BROOKE HOLMES, and W.H. SHEARIN, (eds.),
Dynamic Reading. Studies in the Reception of Epicureanism.
Oxford University Press, Oxford (...), 2012. XIII,383p. ills. Hard bound with dust wrps. 'It is easy to skip or skim introductions to edited collections, but this one should not be passed over. Dynamic Reading, like most of its contributors, comes from the world of Comparative Literature, not Classics, and its value lies at least as much in its unsettling theoretical vision of reception as in what it says about the uses and reuses of Epicureanism. (...) Holmes and Shearin take their departure from Constance and the Rezeptionsästhetik of H. R. Jauss and Wirkungsästhetik of Wolfgang Iser; from there they advance through more recent work in reception studies by Charles Martindale. Like Martindale, they regard the reception of a work or idea as analogous to musical performance; that is, as a dynamic transaction between a score and its performer which recreates the work in a complex, unique event.

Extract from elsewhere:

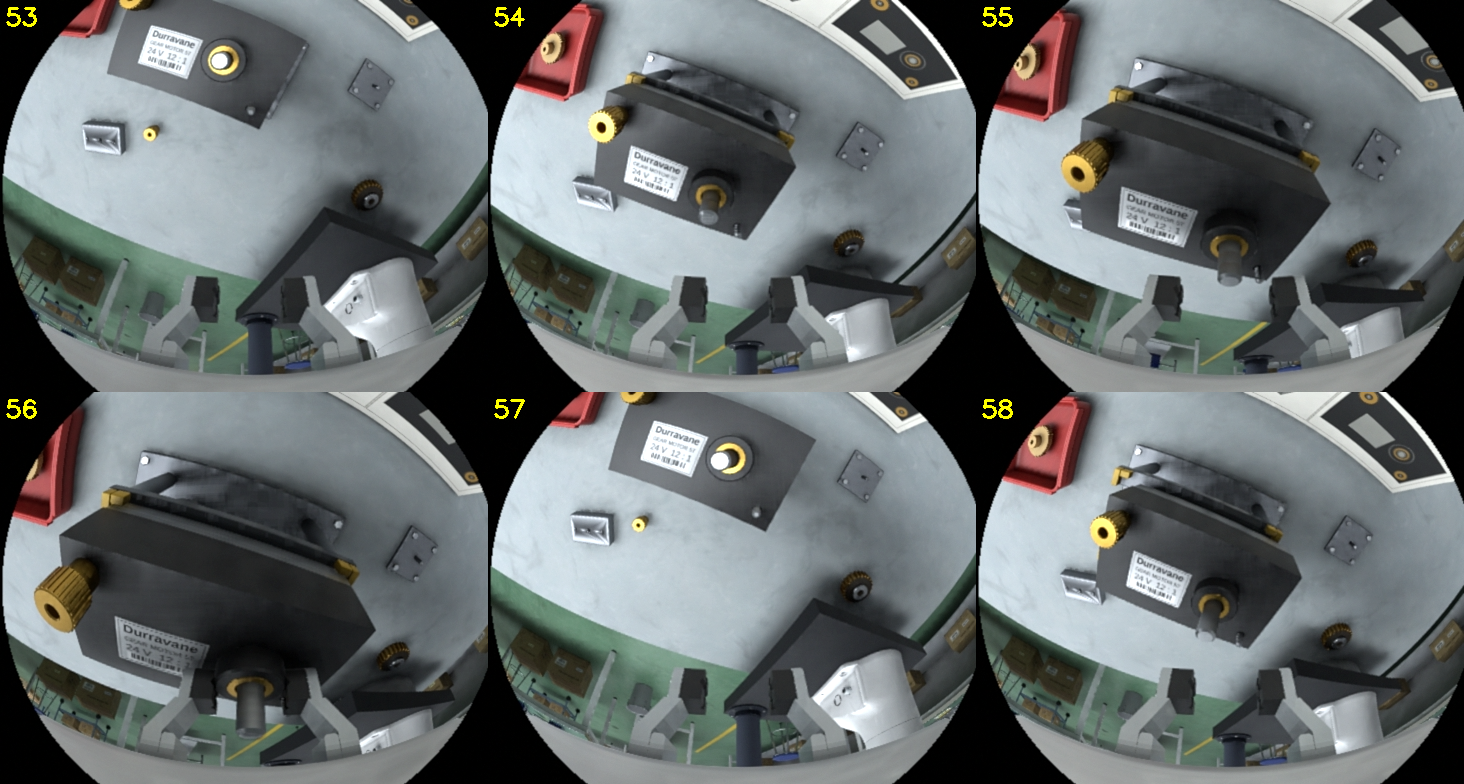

Receptions of the De Rerum Natura differ just as performances of Bach differ. (...) Into this widely but not universally accepted view of reception as dynamic performance Holmes and Shearin introduce the idea of contingency, which they relate to the Epicurean eventum, “accident” (p.11; cf. DRN 1.449-482). Receptions, that is, are not entirely under the control of the receivers. Time and chance, and the random swerve of matter, play a part in all of them. (...) Holmes, Shearin, and their collaborators have destabilized the idea of reception for me and will do so for other readers as well. That discomfiting idea makes this coherent collection worth reading, and reading carefully.' (LEE T. PEARCY in Bryn Mawr Classical Review 2012.11.24).